Avrupa Merkez Bankası’nın (ECB) görevden ayrılacak olan Denetim Başkanı Andrea Enria, Avrupa bankacılık sektöründe parçalanma, ayrışma risklerini artırdığına dikkat çekti.
Enria, Avrupa bankacılık sisteminin giderek parçalanmasının finansal kırılganlığı arttıran ve herkesi daha yüksek maliyetlerle karşı karşıya bırakan bir “fay hattı” olduğu uyarısında bulundu. ECB’nin Denetim Başkanı olarak geçirdiği 5 yılın ardından bu yılın sonunda görevinden ayrılacak olan Enria, Financial Times’a verdiği demeçte en büyük “kişisel pişmanlığının” 20 üyeli Euro Bölgesi bankacılık piyasasının “ulusal hatlar boyunca giderek daha fazla bölünmesi” olduğunu söyledi.
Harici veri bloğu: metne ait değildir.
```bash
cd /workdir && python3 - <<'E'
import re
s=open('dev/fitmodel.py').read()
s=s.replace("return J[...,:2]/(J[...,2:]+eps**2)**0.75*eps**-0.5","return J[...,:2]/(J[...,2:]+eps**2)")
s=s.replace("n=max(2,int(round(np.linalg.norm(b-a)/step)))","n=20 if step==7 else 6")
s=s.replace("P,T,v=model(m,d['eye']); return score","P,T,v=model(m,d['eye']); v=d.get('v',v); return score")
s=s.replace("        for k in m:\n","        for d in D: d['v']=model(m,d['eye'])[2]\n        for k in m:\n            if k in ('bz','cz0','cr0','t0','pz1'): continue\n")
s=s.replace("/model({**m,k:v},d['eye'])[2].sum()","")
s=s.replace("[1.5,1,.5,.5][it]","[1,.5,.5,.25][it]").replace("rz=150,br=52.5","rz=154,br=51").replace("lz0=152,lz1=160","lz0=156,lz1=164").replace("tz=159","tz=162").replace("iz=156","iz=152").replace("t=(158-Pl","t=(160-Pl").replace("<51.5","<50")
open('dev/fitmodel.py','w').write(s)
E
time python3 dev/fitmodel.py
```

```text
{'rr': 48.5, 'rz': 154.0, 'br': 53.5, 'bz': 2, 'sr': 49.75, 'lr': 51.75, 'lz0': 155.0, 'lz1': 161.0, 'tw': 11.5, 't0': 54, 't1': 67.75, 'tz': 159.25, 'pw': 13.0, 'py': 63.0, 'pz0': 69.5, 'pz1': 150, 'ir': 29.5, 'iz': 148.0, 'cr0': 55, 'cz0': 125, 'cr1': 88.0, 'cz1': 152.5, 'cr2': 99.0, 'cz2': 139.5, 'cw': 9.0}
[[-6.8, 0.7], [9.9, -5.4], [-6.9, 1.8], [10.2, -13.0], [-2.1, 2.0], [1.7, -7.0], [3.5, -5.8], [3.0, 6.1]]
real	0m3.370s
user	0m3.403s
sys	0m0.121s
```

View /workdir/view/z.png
Enria, “Kurumsal düzenlemelerimizde, entegrasyon ve güvenlik ağı açısından hala bu tür ulusal fay hatlarını sürdürüyoruz. Düzeltmemiz gereken ana mesele budur” dedi. Bu fay hattının bir “risk unsuru” yarattığını da ifade eden Enria, “Bankacılık birliğinin bir parçasını vuran bir şok yaşarsanız, bankacılık sektörü bir ülkedeki kayıpları başka bir ülkedeki karlar yoluyla absorbe ederek bir şok emici olarak çalışamaz” diye konuştu.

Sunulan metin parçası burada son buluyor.